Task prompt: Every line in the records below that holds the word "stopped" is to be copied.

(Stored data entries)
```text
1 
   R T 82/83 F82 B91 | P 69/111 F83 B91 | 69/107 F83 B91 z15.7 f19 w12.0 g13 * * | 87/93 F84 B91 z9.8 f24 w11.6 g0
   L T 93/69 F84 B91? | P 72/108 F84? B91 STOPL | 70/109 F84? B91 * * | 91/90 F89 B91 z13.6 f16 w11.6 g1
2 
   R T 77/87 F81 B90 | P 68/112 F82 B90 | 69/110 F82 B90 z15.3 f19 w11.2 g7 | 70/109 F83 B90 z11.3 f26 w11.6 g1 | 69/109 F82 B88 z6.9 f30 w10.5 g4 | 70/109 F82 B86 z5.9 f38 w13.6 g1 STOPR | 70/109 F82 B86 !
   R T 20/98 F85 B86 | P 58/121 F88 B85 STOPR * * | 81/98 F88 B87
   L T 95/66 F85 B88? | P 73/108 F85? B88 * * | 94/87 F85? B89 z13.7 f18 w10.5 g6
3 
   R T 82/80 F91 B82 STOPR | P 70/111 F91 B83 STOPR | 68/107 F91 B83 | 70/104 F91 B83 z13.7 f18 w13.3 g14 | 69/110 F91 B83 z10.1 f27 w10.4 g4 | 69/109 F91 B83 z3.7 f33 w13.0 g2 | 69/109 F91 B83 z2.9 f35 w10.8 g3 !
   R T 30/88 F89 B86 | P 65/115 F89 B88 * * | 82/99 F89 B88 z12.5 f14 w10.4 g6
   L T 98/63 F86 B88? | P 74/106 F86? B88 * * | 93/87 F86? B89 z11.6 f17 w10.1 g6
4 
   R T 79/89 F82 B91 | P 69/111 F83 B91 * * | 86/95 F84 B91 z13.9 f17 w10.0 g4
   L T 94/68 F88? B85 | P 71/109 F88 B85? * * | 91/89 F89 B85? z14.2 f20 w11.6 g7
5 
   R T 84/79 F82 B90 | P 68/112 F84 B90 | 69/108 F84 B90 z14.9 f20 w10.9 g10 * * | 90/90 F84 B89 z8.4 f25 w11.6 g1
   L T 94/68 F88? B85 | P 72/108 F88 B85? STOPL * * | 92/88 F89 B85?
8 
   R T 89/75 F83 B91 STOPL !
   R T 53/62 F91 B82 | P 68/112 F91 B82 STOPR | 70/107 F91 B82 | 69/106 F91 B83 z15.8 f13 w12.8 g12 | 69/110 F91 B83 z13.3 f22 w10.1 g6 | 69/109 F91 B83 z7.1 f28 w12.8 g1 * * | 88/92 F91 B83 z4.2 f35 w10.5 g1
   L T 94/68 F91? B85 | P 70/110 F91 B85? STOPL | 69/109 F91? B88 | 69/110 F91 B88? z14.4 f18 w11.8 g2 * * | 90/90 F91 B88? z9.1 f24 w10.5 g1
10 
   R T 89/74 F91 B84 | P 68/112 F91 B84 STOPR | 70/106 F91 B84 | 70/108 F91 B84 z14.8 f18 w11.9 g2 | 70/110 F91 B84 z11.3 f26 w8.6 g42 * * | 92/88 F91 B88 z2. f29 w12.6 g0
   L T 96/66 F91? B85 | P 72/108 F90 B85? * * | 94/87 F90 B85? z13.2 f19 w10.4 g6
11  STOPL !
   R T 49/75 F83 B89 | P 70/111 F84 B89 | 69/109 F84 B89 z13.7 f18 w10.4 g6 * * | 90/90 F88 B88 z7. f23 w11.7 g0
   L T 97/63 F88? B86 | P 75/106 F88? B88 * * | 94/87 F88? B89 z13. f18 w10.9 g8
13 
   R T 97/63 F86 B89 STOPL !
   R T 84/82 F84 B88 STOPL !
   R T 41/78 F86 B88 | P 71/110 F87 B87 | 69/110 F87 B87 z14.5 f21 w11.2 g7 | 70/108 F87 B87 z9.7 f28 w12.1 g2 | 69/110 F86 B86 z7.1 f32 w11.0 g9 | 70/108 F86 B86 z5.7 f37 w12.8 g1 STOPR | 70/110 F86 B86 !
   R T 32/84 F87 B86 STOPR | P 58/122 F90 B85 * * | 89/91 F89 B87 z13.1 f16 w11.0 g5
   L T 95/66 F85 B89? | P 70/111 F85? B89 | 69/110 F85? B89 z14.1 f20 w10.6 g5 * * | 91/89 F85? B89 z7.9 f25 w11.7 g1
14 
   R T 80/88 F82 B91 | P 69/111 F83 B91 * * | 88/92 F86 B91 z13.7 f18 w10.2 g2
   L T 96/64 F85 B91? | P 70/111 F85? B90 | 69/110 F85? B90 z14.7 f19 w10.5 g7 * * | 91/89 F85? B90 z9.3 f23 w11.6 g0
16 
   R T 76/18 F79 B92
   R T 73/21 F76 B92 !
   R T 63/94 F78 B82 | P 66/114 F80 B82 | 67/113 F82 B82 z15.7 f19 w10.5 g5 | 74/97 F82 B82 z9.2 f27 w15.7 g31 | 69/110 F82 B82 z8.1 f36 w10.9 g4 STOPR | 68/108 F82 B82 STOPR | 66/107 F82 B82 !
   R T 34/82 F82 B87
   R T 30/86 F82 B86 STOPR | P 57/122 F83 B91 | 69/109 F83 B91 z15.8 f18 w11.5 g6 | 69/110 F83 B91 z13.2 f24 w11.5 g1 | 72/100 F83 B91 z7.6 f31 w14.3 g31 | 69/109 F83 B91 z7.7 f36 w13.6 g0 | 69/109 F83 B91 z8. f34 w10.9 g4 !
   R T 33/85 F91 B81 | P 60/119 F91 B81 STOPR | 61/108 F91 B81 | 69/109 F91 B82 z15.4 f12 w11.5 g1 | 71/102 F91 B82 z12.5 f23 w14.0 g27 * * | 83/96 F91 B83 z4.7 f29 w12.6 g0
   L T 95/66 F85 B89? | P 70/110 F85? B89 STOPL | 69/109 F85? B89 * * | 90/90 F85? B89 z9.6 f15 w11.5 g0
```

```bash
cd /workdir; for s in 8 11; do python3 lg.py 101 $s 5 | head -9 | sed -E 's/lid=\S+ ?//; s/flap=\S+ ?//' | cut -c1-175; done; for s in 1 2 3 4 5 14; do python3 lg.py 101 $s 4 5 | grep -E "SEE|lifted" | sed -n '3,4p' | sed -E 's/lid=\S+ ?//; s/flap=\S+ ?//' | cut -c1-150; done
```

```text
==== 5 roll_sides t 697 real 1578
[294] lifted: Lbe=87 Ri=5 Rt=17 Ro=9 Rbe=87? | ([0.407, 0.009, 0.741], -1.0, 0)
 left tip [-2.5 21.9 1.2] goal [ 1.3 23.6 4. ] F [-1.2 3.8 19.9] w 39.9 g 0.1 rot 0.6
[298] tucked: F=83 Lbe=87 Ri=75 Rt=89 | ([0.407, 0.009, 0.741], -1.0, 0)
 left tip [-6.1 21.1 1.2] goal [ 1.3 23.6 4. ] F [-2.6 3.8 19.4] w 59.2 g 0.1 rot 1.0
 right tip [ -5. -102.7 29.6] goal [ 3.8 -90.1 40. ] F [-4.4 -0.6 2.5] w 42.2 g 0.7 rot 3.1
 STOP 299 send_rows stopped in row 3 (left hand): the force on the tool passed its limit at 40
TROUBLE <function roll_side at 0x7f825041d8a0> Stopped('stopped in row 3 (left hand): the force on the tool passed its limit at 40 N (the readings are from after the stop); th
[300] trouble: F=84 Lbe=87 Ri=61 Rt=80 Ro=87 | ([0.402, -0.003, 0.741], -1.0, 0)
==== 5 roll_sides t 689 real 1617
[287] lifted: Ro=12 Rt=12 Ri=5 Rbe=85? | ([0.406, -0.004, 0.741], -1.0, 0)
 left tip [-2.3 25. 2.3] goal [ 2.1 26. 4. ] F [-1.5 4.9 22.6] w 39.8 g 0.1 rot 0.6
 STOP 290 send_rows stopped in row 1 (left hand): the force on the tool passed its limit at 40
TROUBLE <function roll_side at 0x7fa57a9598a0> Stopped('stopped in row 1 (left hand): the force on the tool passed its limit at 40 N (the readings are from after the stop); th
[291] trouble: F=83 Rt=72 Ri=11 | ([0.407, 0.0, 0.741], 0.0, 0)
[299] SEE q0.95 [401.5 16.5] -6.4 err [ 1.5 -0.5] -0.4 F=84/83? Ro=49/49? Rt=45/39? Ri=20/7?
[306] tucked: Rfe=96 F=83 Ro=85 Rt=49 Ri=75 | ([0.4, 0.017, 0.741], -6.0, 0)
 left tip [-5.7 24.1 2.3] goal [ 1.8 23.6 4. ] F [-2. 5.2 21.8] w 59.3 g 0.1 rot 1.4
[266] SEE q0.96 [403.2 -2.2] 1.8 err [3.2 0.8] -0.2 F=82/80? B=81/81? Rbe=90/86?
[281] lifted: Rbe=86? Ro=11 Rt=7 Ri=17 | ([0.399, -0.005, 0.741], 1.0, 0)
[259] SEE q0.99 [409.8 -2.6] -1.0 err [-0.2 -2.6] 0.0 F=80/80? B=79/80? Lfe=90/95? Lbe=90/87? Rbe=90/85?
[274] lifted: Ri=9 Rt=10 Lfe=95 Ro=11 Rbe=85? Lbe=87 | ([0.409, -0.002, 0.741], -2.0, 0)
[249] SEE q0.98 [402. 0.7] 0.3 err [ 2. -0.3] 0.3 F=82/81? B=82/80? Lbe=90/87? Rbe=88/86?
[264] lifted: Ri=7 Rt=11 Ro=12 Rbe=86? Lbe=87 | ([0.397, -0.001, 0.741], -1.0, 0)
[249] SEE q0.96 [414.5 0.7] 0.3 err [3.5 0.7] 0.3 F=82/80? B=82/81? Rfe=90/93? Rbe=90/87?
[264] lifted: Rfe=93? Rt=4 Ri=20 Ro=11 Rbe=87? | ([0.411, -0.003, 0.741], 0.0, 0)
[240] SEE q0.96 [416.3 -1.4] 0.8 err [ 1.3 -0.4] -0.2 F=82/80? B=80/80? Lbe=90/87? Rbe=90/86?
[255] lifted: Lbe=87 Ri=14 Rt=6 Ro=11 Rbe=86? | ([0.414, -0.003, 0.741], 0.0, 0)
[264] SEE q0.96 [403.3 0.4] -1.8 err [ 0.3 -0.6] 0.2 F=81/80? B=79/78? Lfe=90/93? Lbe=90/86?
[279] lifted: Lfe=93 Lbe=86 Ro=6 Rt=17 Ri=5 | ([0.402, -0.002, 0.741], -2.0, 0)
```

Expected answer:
 STOP 299 send_rows stopped in row 3 (left hand): the force on the tool passed its limit at 40
TROUBLE <function roll_side at 0x7f825041d8a0> Stopped('stopped in row 3 (left hand): the force on the tool passed its limit at 40 N (the readings are from after the stop); th
 STOP 290 send_rows stopped in row 1 (left hand): the force on the tool passed its limit at 40
TROUBLE <function roll_side at 0x7fa57a9598a0> Stopped('stopped in row 1 (left hand): the force on the tool passed its limit at 40 N (the readings are from after the stop); th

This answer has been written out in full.